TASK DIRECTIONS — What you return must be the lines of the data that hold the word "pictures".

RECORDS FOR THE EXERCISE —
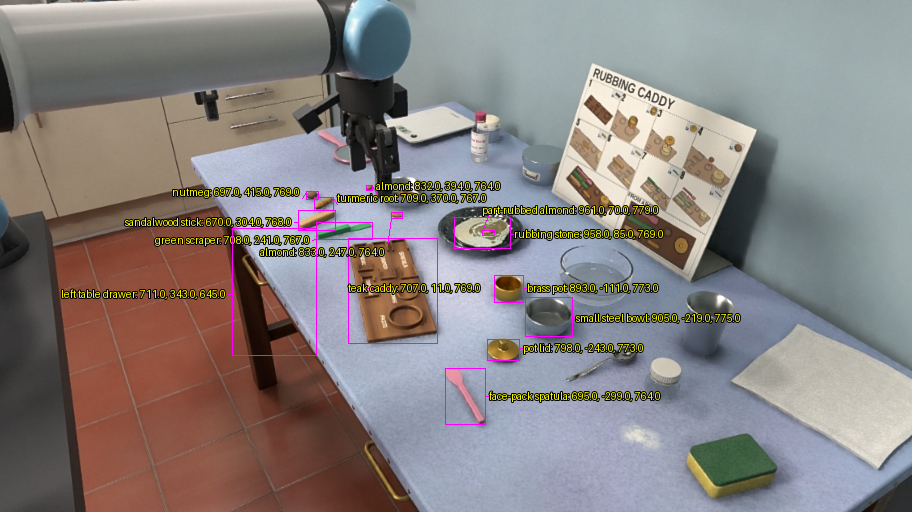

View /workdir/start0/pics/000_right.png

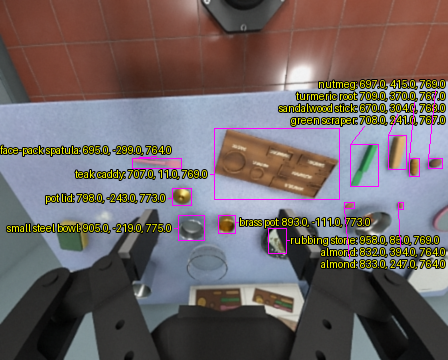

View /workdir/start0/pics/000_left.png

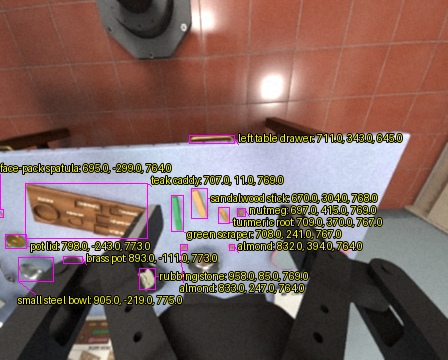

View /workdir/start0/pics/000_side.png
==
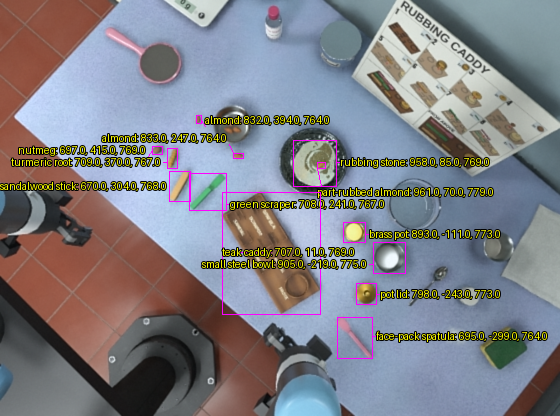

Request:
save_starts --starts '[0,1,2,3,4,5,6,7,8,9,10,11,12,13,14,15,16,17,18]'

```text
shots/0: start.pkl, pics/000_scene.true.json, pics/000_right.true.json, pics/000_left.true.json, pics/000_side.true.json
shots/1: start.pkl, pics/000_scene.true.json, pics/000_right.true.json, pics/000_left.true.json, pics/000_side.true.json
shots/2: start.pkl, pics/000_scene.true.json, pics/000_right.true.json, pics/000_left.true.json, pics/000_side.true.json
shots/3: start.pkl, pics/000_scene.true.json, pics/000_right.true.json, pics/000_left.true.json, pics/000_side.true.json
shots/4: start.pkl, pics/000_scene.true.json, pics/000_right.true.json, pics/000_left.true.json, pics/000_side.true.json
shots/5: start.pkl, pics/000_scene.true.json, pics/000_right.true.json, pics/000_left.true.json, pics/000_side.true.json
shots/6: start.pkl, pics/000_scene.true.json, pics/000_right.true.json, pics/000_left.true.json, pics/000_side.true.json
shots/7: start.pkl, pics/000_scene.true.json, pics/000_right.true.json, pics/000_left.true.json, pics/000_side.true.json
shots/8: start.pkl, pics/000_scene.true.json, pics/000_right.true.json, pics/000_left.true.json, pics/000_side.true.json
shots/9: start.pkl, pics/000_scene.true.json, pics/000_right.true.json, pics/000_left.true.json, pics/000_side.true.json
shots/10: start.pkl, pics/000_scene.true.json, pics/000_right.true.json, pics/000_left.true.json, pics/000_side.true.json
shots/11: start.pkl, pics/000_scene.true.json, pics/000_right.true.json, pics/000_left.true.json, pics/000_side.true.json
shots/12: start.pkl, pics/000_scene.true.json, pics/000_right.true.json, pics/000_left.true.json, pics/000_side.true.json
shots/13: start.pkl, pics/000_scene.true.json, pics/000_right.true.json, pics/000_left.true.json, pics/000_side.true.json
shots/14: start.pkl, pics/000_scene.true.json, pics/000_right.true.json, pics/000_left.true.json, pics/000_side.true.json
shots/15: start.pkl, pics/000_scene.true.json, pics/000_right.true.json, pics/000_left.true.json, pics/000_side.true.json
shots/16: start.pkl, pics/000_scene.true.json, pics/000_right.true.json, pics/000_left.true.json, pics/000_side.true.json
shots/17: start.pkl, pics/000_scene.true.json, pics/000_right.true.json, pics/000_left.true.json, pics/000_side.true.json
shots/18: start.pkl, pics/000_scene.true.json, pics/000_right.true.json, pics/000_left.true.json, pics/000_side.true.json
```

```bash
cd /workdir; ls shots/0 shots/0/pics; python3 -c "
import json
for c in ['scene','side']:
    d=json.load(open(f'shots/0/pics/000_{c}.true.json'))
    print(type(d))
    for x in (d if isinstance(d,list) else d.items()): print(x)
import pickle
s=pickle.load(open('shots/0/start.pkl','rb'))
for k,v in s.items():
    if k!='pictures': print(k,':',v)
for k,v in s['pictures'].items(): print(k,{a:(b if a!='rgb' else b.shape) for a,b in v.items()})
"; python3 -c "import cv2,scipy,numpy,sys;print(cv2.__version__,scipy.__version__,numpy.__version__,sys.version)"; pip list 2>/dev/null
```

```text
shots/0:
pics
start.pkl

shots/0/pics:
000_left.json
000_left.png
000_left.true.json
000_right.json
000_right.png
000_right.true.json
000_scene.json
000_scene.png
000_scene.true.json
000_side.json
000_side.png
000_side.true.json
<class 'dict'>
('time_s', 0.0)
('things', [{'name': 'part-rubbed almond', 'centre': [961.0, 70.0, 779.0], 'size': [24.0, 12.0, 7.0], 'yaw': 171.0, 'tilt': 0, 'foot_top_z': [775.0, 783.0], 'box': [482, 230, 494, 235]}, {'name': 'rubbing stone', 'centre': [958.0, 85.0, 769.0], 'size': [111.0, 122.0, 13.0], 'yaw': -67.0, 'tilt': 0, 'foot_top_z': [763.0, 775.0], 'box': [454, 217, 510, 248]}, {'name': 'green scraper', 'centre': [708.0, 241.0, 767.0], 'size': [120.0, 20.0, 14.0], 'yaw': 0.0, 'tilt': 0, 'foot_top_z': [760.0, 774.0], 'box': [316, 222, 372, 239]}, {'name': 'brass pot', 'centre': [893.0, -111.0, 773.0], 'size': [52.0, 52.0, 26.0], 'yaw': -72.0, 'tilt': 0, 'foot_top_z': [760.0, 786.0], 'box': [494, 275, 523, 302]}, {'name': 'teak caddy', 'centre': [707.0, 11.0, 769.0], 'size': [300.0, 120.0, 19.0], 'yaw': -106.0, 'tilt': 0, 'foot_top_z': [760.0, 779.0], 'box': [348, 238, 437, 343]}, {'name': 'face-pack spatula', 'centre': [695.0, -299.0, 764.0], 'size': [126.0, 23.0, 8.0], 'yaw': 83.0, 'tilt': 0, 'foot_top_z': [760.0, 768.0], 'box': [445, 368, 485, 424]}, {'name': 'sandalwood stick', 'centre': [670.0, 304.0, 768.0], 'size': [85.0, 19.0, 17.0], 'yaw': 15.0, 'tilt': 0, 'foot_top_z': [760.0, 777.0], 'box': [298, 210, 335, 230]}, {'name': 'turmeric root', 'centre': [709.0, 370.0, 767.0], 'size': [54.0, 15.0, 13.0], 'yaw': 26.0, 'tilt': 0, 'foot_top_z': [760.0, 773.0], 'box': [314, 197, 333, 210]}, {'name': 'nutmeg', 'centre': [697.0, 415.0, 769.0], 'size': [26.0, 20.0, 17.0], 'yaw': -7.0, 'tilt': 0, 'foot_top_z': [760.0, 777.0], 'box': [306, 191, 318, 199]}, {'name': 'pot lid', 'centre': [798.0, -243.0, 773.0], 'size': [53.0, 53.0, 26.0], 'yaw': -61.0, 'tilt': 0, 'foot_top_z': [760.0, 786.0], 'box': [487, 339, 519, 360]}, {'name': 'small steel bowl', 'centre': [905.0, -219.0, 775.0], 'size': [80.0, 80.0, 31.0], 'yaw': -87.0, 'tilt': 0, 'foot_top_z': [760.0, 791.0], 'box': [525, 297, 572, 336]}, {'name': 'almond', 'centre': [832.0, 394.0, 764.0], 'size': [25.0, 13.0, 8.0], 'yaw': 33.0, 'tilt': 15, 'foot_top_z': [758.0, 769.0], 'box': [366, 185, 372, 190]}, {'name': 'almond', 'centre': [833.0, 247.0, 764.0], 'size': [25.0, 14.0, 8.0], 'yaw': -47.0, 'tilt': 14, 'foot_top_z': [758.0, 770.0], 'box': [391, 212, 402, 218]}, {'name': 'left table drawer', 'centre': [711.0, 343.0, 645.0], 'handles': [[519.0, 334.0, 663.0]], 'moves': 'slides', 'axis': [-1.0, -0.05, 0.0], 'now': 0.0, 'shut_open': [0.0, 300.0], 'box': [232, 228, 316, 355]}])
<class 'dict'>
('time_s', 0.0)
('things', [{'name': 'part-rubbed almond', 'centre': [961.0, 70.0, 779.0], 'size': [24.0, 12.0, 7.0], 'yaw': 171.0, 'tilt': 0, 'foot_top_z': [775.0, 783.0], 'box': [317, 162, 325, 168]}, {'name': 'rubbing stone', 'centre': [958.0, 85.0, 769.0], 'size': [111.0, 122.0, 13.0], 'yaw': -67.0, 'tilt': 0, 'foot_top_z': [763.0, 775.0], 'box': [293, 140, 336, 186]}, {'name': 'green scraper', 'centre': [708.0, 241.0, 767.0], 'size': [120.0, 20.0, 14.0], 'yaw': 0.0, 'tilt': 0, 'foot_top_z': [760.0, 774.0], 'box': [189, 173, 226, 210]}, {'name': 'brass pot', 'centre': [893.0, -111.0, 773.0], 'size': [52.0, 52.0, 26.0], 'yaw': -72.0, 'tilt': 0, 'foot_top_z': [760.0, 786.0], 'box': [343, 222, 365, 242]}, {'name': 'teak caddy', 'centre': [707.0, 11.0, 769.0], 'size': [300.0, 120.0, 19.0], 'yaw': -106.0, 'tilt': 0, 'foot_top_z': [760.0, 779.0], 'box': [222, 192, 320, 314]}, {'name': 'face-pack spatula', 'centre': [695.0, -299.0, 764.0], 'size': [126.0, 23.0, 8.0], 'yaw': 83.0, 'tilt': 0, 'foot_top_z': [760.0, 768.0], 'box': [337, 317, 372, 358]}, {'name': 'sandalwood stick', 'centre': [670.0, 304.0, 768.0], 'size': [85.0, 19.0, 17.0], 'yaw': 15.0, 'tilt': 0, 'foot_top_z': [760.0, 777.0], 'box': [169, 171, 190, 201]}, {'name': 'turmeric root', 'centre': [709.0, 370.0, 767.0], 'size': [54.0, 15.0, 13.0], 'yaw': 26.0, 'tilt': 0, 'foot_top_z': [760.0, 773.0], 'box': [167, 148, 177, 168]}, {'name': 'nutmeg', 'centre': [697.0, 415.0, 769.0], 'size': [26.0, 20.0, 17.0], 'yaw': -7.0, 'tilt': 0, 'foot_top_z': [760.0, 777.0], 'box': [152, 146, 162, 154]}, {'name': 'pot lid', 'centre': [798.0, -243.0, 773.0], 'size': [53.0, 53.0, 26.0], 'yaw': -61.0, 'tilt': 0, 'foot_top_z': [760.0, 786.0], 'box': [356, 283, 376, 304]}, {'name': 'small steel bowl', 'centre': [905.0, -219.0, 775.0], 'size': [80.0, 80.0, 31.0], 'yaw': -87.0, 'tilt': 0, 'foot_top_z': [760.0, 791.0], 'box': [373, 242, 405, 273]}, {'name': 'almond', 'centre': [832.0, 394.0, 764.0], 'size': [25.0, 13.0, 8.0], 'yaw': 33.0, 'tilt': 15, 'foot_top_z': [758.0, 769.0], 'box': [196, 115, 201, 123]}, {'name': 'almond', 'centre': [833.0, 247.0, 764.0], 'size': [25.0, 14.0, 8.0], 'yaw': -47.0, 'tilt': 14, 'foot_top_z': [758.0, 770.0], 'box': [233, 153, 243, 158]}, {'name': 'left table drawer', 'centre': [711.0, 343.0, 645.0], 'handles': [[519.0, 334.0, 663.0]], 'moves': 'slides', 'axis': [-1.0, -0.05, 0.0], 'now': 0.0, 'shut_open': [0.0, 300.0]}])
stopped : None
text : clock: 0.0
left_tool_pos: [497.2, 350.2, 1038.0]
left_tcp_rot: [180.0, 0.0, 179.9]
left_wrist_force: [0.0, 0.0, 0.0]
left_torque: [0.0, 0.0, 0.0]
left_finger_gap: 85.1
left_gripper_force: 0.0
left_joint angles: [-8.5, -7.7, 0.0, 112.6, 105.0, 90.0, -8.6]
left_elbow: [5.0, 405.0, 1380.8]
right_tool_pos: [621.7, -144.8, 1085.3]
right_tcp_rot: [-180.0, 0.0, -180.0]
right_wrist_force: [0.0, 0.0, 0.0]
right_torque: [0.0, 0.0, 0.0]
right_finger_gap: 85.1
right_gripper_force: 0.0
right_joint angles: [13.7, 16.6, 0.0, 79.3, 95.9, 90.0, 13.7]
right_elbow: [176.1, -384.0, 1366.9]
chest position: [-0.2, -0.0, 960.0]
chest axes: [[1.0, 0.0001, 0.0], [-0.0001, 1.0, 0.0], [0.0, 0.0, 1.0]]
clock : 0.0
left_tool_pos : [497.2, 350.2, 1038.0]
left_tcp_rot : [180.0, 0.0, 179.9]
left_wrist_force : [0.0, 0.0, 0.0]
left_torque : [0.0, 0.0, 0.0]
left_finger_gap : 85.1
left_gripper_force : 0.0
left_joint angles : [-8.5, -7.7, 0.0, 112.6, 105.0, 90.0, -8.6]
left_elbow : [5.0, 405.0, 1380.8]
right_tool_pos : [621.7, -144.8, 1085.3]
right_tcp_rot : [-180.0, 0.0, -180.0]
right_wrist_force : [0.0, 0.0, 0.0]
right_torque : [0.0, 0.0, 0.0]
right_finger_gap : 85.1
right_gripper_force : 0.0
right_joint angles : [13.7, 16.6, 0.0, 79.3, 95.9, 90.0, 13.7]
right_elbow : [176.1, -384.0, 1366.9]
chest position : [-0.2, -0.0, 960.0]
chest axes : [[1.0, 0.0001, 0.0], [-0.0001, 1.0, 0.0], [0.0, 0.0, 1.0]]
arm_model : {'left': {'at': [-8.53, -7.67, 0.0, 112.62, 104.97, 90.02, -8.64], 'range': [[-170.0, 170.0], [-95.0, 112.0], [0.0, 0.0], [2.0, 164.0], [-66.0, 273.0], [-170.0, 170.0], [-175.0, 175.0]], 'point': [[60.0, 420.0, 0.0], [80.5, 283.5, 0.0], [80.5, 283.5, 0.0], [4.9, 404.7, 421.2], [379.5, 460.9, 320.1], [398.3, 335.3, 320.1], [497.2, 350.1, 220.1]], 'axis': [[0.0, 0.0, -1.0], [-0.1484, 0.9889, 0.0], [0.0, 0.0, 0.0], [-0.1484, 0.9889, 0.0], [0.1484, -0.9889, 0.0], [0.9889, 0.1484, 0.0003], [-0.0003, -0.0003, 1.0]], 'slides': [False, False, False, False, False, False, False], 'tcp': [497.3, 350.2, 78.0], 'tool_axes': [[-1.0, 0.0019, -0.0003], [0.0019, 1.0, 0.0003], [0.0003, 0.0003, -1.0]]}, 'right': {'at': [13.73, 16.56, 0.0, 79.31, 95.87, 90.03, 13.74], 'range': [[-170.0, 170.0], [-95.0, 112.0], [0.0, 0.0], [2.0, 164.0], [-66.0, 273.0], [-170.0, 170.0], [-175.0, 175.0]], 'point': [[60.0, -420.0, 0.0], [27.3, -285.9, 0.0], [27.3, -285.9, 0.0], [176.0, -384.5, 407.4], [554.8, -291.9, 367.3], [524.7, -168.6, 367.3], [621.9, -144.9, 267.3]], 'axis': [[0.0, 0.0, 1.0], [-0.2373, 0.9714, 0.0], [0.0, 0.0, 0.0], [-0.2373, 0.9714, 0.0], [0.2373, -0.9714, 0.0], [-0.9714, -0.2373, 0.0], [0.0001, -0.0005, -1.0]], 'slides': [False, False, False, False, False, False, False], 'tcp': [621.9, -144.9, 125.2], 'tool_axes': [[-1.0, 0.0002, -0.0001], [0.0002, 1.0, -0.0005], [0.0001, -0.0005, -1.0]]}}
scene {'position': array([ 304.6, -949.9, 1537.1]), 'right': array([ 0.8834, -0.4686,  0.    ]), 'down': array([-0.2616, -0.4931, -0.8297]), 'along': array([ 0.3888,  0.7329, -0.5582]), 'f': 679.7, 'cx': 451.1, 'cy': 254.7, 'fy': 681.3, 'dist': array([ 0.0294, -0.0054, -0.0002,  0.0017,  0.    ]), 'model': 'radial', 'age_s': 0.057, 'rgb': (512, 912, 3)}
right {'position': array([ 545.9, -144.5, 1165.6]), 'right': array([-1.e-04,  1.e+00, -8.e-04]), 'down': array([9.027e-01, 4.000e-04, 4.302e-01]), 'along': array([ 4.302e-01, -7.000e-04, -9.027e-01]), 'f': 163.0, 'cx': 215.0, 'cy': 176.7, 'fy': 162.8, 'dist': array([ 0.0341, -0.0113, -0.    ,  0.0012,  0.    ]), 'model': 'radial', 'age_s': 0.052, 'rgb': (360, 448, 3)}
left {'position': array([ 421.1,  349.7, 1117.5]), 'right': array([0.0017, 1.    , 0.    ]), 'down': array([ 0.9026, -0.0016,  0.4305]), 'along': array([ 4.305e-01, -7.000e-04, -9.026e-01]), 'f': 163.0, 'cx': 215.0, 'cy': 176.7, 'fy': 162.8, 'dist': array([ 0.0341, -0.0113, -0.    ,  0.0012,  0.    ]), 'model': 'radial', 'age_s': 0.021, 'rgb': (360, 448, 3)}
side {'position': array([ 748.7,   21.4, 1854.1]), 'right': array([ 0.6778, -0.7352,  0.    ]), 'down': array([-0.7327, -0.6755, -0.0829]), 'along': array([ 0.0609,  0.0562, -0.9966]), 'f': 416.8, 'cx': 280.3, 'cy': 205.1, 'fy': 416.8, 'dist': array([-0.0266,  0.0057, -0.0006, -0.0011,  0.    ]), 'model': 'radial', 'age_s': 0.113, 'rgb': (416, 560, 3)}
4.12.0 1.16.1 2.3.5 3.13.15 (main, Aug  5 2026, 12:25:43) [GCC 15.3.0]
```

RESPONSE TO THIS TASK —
    if k!='pictures': print(k,':',v)
for k,v in s['pictures'].items(): print(k,{a:(b if a!='rgb' else b.shape) for a,b in v.items()})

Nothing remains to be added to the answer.